Starting from the zero migration scenario we can ask “how many additional labor force aged people would be required to keep the support ratio at its current value of 3.07?” The results are shown in Table 1 for 2036 and 2056. This is where the numbers get eye-popping. Between 2026 and 2036 Labor force aged (20-64) population only falls by 3.32 million. But the 65 plus population grew by 11.8 million. To keep the support ratio constant at its 2026 value of 3.07 that means the USA would need 36.25 more people of labor force age. Otherwise, in just 10 years the support ratio would fall from 3.07 to 2.56. That means the “labor force aged gap for a constant support ratio” is 39.6 million people even after only 10 years of zero migration.

And by 2056 these numbers are very large. The labor force gap is 87.9 million people. There are 21.9 million more old which is a 2026 support ratio constant need for 67.4 million more labor force aged but the demography with zero migration produces 20.5 million less labor force aged.
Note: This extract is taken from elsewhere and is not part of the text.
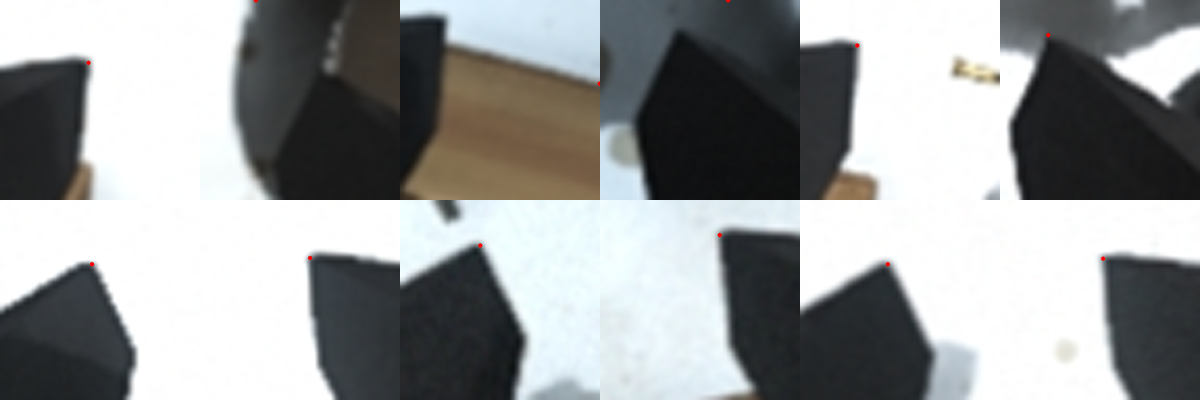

Table 1: Additional population of labor force aged to keep the support ratio (labor force aged to 65 plus) constant at its 2026 value relative to a zero migration scenario

Year Total additional labor force aged needed (mns)
(col IV less II)
Decline in labor force aged relative to 2026 (mns) Increase in 65 plus population relative to 2026 (mns) Additional LF aged needed to keep support ratio at 2026 level (mns) Ratio in zero migration scenario
I II III IV V
2026 0.00 0.00 0.00 0.00 3.07
2036 39.57 −3.32 11.79 36.25 2.56
2056 87.94 −20.54 21.92 67.40 2.07

Source: My calculations with CBO data.

In this particular blog I am just laying out the implications of existing demographic projections, not carrying out an analysis nor making “recommendations.” The facts are that the absence of some terrible catastrophe there will be many more people over 65 in the future. And there will be many fewer younger people, including many fewer people in the traditional ages for high labor force participation. This will have many consequences for the economy and the fiscal balances of the federal government and policy will have to adjust to these demographic shifts in ways that are going to be political painful (raising taxes on the few number of workers would be painful, lowering pension or health benefits of the older population would be painful). One margin of adjustment is creating more legal modalities for labor mobility.